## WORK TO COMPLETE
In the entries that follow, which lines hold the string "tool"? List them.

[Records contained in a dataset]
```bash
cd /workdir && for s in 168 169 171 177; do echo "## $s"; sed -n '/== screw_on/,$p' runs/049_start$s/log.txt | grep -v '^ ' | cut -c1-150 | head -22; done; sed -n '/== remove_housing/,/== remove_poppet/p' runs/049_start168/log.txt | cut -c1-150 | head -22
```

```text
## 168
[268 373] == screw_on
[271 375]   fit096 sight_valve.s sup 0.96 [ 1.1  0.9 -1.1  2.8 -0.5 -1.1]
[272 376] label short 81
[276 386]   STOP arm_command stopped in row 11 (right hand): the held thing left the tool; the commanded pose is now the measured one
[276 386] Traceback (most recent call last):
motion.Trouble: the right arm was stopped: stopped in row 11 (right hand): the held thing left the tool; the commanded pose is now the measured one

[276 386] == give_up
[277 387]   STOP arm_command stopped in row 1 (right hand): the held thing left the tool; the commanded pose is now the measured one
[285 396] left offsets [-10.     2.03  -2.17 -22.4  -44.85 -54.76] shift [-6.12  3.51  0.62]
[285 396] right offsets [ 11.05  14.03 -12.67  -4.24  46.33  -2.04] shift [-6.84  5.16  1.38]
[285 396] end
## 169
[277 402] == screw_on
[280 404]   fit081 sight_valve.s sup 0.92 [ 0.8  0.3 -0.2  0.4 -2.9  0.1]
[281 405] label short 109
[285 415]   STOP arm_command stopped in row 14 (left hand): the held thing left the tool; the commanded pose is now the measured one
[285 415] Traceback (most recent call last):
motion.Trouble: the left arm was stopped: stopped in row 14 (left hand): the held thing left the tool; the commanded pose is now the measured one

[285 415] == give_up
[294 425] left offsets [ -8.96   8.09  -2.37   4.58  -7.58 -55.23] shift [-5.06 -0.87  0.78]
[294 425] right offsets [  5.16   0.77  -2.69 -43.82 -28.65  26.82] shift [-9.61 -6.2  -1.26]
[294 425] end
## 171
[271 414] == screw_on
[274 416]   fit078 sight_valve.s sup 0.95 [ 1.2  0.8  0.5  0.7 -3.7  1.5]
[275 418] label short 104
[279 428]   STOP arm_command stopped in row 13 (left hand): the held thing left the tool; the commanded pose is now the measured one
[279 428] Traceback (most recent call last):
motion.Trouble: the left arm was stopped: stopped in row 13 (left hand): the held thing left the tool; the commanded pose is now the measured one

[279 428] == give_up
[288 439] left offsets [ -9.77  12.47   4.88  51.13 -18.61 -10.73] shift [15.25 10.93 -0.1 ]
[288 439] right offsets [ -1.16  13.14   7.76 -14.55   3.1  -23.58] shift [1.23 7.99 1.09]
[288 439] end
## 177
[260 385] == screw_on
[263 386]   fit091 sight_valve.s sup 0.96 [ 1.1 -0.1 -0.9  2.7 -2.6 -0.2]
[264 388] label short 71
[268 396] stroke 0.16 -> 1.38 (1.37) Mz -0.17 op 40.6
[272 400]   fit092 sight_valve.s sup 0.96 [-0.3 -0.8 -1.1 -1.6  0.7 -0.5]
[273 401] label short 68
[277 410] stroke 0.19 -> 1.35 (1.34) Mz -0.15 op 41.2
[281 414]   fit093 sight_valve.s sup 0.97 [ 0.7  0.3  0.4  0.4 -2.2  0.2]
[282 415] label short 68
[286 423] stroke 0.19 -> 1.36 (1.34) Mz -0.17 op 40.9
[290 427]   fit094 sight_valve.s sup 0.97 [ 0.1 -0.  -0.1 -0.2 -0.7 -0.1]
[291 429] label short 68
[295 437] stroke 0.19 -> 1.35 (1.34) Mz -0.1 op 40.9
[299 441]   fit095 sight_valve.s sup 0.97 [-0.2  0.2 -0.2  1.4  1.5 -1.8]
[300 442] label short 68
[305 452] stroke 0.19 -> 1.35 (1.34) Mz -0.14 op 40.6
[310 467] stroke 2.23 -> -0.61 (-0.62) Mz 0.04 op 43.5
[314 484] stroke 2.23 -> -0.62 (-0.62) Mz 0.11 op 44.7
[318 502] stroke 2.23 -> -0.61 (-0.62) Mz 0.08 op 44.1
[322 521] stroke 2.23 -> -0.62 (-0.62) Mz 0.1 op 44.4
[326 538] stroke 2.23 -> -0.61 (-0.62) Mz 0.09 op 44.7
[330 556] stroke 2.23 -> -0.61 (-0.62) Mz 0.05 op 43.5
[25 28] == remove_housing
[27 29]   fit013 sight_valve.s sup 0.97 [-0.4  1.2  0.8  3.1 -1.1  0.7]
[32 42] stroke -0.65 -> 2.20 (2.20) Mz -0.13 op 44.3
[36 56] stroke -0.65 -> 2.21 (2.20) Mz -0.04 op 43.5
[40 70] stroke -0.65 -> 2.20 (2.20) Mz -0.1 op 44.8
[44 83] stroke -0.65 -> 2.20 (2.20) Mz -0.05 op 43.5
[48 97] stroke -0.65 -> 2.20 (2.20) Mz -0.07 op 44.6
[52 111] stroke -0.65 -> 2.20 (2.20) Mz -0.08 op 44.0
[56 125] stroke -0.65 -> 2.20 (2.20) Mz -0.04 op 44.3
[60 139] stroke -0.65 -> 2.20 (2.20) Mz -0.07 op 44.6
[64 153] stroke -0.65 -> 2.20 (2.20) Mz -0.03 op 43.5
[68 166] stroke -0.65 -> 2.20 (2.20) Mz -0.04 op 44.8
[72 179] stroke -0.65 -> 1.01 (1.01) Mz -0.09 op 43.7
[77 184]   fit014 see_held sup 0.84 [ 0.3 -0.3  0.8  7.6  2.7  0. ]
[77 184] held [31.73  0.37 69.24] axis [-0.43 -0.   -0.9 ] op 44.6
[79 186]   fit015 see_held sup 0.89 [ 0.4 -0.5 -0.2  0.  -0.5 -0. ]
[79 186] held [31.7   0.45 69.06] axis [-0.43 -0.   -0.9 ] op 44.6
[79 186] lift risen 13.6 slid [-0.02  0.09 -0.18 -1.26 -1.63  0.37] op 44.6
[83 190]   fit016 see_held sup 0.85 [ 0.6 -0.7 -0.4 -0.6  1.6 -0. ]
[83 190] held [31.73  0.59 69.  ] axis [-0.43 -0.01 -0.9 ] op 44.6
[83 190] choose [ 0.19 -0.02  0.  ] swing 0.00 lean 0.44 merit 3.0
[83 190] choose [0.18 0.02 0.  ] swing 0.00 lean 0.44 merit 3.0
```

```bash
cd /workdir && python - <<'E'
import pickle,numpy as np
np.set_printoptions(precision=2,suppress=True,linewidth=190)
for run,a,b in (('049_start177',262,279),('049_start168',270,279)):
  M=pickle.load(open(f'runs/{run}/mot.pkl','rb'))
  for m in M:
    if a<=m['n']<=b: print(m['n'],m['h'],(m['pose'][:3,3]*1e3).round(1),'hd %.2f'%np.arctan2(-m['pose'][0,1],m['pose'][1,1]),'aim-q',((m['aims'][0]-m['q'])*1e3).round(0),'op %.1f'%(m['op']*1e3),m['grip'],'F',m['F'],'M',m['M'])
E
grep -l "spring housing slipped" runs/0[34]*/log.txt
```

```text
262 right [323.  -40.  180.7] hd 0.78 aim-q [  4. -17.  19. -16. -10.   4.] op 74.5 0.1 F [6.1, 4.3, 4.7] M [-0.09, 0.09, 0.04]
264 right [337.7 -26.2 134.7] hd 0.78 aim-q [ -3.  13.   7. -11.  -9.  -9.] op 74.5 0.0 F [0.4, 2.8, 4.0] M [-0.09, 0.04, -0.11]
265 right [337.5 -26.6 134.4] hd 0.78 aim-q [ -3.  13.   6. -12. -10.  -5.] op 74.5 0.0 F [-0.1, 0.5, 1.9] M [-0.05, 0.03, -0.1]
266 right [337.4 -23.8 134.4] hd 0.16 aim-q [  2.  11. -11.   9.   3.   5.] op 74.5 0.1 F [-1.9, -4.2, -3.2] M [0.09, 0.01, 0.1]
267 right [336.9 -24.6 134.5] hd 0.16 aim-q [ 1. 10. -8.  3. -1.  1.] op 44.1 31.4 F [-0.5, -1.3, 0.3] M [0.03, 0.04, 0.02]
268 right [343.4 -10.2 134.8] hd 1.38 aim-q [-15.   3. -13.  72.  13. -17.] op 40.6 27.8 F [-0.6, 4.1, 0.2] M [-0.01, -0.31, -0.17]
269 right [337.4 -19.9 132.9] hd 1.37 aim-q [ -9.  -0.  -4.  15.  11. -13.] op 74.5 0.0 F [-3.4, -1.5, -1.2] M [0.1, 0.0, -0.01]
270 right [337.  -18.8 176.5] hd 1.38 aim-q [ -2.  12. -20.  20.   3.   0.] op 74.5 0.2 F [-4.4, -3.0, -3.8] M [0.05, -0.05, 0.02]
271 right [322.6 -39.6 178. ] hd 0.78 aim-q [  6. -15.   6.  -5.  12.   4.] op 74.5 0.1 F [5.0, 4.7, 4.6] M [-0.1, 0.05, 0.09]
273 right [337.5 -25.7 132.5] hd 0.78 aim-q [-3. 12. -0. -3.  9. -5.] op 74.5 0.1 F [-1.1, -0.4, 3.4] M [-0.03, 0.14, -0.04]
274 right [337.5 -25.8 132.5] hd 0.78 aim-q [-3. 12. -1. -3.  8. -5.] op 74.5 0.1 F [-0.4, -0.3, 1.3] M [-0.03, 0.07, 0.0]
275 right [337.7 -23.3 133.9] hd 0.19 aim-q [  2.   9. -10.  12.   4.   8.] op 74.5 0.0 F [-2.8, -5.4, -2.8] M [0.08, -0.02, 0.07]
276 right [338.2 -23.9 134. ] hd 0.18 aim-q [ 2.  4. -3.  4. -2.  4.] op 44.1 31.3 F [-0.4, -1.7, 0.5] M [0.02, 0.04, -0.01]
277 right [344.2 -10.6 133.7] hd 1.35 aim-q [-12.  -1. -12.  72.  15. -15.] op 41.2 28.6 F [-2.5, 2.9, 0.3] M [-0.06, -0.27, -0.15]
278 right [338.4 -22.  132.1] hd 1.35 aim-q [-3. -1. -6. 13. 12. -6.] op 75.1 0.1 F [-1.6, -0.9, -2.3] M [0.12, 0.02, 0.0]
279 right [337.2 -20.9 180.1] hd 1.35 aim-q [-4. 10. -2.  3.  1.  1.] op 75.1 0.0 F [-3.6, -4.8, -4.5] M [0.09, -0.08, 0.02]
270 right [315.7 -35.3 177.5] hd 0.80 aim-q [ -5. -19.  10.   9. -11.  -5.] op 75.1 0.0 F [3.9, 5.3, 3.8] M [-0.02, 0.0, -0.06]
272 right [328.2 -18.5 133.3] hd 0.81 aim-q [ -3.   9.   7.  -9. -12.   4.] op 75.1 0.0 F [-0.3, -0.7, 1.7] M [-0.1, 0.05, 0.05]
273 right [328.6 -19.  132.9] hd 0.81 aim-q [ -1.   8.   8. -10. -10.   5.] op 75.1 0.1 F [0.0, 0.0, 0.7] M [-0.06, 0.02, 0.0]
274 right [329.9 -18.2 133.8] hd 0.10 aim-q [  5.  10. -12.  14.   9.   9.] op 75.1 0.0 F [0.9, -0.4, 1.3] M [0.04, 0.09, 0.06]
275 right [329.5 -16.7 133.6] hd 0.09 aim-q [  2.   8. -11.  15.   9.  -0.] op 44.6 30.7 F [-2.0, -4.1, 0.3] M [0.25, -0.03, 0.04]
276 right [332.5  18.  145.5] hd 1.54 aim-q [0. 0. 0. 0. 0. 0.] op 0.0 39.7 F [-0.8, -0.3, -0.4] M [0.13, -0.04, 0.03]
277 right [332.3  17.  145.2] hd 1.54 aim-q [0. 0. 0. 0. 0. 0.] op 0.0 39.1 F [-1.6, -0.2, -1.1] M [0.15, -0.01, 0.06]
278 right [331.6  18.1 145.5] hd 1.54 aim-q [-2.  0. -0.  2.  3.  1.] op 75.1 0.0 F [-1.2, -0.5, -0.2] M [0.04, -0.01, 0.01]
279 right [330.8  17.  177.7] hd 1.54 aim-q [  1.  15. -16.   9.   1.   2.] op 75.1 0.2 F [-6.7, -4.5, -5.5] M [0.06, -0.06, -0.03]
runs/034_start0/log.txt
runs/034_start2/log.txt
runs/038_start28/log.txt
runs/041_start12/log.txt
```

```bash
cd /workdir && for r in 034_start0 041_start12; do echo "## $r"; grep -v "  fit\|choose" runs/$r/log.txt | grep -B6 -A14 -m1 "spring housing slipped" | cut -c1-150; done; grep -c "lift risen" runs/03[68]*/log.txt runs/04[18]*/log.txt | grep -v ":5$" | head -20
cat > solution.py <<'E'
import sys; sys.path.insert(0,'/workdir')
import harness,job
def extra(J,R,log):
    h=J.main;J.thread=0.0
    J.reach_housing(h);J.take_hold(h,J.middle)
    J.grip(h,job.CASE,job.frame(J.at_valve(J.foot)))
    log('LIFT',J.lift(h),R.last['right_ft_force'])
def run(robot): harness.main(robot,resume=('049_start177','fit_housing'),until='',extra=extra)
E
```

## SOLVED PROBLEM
[276 386]   STOP arm_command stopped in row 11 (right hand): the held thing left the tool; the commanded pose is now the measured one
motion.Trouble: the right arm was stopped: stopped in row 11 (right hand): the held thing left the tool; the commanded pose is now the measured one
[277 387]   STOP arm_command stopped in row 1 (right hand): the held thing left the tool; the commanded pose is now the measured one
[285 415]   STOP arm_command stopped in row 14 (left hand): the held thing left the tool; the commanded pose is now the measured one
motion.Trouble: the left arm was stopped: stopped in row 14 (left hand): the held thing left the tool; the commanded pose is now the measured one
[279 428]   STOP arm_command stopped in row 13 (left hand): the held thing left the tool; the commanded pose is now the measured one
motion.Trouble: the left arm was stopped: stopped in row 13 (left hand): the held thing left the tool; the commanded pose is now the measured one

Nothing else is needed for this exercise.